Einsammeln, was andere wegwerfen: Rothrister Abfallsammlerinnen suchen Verstärkung
Nein, Small-Talk wird in dieser Kaffeerunde von fünf Damen und einem Herrn wirklich nicht betrieben. Im Gegensatz zur gepflegten Atmosphäre des Rothrister Cafés, in dem sie sitzen, ist ihr Gesprächsthema eher «gruusig». Abfall, der von allzu vielen Menschen in kleinen Mengen überall dort weggeworfen oder liegengelassen wird, wo es ihnen gerade beliebt. Den Strassen entlang, auf Plätzen, in der freien Natur. Eigentlich überall. Littering nennt sich das Problem im Fachjargon.

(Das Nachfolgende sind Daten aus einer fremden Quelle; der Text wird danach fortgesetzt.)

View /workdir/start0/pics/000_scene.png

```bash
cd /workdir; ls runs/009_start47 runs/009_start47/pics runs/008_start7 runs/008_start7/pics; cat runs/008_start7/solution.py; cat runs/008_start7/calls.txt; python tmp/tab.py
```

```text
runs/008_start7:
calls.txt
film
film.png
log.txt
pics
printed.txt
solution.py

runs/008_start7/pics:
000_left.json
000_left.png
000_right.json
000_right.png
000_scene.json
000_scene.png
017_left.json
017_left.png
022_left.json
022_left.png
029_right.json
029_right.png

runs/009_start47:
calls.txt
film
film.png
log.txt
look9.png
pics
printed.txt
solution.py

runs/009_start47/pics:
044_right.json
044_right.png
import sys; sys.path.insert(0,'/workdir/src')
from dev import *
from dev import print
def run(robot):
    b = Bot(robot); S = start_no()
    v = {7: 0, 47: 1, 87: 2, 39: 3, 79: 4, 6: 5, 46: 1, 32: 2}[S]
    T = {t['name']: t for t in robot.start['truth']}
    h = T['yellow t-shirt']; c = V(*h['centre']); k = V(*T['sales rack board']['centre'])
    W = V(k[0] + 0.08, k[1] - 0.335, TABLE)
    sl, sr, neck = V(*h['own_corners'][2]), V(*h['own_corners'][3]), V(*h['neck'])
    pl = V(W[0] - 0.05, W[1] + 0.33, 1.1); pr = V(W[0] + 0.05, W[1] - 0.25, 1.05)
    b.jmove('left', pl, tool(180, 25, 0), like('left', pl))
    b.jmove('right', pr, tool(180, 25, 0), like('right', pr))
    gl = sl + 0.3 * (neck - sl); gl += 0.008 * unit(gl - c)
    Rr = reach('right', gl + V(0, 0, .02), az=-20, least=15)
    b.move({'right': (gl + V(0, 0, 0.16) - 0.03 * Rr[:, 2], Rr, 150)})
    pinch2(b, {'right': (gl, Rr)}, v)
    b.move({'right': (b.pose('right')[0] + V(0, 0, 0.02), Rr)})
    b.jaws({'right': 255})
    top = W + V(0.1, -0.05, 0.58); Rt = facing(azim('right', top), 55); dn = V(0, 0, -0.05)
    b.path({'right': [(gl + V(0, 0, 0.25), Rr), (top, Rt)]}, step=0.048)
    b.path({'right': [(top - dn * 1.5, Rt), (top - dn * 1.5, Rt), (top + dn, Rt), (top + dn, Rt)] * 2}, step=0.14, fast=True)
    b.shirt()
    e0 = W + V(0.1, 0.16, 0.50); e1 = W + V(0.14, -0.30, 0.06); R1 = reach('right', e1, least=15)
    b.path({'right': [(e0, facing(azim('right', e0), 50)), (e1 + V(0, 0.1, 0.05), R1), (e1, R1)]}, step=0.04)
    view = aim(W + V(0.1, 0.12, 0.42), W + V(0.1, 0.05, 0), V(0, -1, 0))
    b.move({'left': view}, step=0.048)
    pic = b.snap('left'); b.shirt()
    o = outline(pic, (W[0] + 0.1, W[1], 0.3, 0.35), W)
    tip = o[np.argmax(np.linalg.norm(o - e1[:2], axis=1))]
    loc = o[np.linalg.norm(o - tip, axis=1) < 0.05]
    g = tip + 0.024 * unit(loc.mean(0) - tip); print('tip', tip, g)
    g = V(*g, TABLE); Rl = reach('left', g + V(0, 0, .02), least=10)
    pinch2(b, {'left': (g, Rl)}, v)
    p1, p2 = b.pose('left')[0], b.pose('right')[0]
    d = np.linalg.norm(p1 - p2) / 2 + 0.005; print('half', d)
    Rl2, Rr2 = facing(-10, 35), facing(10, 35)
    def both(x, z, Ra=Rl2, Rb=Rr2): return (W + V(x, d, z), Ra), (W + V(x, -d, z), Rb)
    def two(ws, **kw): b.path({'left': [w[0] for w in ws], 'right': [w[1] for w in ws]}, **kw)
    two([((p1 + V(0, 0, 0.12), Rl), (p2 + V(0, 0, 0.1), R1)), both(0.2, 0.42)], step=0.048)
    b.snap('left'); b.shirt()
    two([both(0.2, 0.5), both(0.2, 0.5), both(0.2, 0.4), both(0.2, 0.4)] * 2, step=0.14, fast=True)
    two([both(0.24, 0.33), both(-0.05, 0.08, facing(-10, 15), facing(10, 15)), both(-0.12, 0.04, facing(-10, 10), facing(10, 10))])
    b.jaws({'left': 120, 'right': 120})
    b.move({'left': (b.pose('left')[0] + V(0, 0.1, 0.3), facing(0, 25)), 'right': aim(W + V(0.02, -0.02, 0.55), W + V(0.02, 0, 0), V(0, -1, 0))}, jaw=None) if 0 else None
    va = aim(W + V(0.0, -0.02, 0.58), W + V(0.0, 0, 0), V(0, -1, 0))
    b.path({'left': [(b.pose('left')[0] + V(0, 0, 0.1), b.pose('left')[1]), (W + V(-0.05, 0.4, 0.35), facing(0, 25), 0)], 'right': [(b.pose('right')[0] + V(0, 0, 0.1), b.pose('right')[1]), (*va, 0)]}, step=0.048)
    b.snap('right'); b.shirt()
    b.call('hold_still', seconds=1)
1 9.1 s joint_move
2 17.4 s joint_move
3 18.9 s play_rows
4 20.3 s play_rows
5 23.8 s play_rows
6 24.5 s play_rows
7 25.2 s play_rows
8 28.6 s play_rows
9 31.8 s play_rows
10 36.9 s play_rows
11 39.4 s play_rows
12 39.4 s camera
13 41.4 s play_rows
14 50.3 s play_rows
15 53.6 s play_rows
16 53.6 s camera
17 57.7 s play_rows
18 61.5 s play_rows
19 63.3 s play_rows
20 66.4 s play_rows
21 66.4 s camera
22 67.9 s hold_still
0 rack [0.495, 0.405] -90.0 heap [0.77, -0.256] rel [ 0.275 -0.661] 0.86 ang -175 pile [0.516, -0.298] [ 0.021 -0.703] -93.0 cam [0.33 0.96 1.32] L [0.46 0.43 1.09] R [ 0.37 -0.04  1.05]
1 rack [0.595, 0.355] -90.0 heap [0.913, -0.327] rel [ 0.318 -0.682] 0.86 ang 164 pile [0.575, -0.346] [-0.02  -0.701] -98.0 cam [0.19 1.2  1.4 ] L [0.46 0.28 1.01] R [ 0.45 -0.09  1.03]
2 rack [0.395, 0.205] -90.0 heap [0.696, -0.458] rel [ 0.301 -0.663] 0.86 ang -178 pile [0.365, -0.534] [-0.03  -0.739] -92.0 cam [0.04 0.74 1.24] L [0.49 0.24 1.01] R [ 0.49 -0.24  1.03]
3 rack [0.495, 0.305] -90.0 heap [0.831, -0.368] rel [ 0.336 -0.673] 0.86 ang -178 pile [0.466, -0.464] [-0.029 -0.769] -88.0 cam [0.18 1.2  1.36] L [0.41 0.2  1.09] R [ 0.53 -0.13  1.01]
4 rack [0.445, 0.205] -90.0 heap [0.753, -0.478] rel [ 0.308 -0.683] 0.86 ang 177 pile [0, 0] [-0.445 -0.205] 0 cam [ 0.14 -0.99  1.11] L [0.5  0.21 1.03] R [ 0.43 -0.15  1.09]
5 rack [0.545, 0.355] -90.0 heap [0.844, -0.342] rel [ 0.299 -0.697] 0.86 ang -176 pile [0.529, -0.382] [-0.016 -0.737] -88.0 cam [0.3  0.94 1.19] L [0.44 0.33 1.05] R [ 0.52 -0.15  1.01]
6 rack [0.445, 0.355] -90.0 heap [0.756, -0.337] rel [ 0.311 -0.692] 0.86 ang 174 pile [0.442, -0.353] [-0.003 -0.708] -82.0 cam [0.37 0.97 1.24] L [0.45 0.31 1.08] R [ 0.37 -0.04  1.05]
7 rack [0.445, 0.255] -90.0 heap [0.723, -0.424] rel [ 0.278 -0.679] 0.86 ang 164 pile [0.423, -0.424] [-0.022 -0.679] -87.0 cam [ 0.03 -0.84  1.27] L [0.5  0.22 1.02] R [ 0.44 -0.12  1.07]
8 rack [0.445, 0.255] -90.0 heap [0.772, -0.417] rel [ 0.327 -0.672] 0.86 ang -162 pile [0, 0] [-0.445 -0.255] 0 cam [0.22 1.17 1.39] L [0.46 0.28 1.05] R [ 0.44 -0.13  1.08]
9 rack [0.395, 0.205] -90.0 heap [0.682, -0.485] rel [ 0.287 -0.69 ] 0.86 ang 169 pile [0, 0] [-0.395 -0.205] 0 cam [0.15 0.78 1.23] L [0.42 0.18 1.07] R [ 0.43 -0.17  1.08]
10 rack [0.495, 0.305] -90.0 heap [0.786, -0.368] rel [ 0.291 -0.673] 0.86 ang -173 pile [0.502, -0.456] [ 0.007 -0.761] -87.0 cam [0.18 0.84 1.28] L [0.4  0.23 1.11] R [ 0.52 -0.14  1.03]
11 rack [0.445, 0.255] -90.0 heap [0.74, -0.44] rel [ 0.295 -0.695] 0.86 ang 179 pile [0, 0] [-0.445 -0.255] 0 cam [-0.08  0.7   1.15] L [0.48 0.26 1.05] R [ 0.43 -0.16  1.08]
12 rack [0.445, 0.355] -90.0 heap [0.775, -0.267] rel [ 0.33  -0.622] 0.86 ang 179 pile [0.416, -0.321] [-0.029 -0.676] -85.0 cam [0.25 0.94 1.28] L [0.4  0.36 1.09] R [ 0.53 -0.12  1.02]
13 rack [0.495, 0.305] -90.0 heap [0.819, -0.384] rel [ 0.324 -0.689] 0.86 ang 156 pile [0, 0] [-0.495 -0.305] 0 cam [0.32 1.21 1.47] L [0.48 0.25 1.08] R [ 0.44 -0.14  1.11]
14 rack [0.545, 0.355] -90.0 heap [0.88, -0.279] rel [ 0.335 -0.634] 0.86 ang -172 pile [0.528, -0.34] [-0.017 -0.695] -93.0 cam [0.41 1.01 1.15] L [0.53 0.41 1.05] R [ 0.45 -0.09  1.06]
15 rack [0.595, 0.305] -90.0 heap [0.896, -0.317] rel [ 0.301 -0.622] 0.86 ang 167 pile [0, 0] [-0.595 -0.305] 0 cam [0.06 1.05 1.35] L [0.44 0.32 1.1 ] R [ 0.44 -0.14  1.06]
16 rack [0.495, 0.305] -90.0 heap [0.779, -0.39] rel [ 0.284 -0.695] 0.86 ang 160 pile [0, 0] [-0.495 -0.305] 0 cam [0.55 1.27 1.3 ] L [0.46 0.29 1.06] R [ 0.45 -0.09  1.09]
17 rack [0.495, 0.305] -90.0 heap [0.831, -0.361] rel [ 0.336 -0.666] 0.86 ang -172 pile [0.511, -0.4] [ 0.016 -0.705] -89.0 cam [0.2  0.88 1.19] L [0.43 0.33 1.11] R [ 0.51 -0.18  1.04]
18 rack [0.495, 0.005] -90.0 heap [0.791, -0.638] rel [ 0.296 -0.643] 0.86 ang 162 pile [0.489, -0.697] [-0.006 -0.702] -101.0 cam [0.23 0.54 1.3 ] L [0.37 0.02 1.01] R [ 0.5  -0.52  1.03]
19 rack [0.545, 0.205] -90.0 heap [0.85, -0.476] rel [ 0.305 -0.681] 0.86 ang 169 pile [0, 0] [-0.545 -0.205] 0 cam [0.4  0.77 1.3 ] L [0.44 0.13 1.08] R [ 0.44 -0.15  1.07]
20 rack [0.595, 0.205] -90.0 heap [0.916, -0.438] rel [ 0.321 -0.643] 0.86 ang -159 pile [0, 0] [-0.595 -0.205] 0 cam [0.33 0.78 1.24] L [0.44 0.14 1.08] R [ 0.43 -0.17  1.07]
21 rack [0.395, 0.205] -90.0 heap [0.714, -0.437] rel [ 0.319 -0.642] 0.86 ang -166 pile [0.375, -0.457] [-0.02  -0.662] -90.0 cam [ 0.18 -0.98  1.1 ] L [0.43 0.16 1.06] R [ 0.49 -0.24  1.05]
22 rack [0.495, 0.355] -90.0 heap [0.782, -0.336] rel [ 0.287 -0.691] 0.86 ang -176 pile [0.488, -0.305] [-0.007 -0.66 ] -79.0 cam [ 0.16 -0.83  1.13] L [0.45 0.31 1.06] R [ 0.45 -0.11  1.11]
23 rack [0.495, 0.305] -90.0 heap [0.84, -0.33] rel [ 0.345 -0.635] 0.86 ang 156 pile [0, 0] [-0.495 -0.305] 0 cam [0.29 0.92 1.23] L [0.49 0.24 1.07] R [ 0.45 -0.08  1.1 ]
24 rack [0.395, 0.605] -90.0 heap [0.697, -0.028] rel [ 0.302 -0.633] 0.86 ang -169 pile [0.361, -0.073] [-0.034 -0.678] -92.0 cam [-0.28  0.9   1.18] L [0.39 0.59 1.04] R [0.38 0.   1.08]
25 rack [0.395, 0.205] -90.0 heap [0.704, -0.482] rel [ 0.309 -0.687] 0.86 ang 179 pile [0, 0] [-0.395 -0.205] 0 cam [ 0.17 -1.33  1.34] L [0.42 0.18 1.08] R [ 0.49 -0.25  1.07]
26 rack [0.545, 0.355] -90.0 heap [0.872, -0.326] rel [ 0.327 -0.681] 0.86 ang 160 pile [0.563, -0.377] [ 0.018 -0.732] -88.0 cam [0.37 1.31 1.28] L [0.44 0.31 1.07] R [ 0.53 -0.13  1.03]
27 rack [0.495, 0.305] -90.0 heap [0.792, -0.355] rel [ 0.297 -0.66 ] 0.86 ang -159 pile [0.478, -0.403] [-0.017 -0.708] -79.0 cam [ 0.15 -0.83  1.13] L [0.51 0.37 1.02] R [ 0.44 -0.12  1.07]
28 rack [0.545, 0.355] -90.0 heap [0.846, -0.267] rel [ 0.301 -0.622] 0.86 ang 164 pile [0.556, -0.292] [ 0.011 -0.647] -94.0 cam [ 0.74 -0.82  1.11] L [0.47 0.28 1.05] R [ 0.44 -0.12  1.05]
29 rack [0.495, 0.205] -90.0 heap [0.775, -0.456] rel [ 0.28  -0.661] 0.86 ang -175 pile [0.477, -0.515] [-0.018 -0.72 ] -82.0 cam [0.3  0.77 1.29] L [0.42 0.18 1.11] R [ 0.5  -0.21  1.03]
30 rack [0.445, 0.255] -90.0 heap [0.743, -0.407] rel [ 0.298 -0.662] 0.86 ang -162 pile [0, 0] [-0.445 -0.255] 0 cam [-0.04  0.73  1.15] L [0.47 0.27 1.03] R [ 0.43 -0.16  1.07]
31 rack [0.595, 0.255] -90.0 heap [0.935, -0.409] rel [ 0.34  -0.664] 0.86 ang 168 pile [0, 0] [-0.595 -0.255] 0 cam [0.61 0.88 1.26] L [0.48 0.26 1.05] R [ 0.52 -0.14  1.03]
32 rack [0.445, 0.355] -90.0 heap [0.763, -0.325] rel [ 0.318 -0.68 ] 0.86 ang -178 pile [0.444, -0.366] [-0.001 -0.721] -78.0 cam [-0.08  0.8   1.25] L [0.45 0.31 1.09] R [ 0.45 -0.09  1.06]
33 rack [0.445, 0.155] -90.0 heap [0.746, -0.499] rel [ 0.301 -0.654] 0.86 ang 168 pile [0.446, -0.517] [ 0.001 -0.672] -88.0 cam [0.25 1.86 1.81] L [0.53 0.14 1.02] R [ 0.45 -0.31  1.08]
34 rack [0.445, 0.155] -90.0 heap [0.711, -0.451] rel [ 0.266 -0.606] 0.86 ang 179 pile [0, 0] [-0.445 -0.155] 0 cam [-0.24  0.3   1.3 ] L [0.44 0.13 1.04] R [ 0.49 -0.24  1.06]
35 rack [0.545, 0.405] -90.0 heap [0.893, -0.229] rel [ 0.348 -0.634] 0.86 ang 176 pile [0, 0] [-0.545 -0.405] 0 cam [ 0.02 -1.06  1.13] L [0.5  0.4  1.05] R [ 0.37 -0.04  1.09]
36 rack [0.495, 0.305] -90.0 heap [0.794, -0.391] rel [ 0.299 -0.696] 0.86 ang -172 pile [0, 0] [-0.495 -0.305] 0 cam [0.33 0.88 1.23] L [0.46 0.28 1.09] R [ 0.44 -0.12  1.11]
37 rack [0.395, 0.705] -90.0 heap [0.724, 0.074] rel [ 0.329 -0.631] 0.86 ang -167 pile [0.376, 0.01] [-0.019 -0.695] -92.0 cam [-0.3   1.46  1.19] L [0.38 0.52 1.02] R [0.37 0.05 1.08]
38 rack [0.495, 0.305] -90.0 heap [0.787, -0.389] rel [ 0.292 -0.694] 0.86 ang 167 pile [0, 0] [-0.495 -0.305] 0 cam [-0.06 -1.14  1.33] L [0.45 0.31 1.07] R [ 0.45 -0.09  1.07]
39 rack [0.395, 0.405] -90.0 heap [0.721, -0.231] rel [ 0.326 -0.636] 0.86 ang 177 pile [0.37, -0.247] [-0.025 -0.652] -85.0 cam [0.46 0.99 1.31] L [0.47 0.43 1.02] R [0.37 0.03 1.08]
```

Ein Problem, das unheimlich hohe Kosten verursacht. Denn das Aufräumen der achtlos weggeworfenen Abfälle führt bei den kantonalen Unterhaltsdiensten, bei Werkhöfen der Gemeinden, aber auch bei privaten Organisationen zu einem gigantischen Reinigungsaufwand. Schweizweit beträgt dieser jährliche Mehraufwand für die Reinigung der Räume rund 150 Millionen Franken, wie in einer 2011 veröffentlichten Studie des Bundesamts für Umwelt (BAFU) errechnet wurde. Weitere 50 Millionen Franken Zusatzkosten entstehen beim öffentlichen Verkehr. Insgesamt sind das also 200 Millionen Franken, die letztendlich vom Steuerzahlenden berappt werden müssen.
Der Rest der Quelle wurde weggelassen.